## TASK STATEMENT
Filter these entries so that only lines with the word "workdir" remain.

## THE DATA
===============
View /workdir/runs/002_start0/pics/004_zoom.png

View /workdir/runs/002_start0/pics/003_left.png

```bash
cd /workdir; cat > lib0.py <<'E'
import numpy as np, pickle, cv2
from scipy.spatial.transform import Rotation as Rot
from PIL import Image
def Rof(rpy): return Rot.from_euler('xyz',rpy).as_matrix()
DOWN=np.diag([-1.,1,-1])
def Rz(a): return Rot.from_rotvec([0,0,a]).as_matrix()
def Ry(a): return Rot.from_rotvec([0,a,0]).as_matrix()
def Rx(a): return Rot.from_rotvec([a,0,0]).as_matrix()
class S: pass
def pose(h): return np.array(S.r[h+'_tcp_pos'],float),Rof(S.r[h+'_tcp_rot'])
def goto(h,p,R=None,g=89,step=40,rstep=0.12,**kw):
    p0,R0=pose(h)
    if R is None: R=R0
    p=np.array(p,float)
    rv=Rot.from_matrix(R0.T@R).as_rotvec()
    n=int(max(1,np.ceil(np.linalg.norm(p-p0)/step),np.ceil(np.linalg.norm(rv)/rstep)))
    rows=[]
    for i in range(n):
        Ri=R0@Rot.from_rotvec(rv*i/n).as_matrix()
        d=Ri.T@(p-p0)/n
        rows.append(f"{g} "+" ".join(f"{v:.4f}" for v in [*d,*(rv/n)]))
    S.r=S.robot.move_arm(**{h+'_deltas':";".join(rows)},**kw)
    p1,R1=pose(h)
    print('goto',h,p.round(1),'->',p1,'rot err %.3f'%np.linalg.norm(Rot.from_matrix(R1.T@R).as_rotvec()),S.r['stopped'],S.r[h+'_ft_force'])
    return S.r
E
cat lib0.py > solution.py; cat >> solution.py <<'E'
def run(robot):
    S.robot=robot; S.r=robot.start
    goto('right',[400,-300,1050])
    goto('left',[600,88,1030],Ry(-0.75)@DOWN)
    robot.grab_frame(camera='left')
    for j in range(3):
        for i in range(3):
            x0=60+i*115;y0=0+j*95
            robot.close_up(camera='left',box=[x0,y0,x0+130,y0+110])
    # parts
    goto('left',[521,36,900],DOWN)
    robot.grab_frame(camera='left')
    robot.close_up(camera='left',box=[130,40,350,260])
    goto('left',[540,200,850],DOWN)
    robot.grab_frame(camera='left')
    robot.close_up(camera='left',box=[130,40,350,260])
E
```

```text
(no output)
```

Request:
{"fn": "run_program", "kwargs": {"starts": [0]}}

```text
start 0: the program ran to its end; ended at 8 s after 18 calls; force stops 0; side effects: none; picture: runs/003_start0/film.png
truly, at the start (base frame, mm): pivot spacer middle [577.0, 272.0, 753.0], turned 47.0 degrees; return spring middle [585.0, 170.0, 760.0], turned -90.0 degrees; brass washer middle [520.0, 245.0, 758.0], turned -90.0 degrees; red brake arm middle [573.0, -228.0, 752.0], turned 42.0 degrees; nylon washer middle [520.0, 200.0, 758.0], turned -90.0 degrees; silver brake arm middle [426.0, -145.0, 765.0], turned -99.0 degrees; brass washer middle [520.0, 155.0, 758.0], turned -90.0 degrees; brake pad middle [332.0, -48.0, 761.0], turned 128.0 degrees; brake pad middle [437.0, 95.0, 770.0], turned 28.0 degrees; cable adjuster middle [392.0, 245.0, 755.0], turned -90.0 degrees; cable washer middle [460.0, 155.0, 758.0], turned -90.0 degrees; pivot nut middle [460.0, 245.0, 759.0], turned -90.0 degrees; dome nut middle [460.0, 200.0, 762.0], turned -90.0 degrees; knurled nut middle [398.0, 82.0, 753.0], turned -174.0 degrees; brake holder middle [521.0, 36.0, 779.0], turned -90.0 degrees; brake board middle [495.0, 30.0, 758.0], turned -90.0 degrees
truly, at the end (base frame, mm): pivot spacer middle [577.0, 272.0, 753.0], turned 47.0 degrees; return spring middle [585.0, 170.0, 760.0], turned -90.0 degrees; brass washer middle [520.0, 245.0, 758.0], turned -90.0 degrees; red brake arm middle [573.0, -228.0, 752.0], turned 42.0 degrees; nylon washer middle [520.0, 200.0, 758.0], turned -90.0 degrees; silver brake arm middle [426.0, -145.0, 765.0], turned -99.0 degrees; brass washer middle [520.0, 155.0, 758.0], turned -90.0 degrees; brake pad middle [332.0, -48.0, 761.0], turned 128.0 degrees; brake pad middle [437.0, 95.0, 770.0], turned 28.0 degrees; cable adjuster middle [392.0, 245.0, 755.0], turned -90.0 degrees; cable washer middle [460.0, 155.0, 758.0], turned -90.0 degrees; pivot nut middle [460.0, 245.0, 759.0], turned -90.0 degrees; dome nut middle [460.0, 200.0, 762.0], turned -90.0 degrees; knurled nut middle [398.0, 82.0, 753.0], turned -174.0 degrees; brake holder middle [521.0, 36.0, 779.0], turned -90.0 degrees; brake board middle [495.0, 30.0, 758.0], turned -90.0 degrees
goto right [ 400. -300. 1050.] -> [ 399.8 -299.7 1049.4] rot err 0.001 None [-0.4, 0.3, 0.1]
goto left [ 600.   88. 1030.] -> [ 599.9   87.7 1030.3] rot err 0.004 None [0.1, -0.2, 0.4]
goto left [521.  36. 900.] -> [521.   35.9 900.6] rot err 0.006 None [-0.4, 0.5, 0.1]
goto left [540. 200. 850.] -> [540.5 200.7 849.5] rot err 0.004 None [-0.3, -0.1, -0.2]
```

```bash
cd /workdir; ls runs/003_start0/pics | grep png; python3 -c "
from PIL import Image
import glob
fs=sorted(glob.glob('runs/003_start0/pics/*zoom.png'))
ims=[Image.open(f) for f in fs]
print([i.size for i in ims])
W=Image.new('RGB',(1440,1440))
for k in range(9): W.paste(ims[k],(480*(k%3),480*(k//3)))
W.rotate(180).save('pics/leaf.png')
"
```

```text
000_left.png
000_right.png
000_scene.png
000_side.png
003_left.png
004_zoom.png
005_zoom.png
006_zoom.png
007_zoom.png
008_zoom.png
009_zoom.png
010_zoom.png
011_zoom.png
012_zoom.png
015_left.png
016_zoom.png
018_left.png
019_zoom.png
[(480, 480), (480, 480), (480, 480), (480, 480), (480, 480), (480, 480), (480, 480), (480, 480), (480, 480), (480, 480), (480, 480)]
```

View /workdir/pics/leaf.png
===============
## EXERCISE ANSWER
View /workdir/runs/002_start0/pics/004_zoom.png
View /workdir/runs/002_start0/pics/003_left.png
cd /workdir; cat > lib0.py <<'E'
cd /workdir; ls runs/003_start0/pics | grep png; python3 -c "
View /workdir/pics/leaf.png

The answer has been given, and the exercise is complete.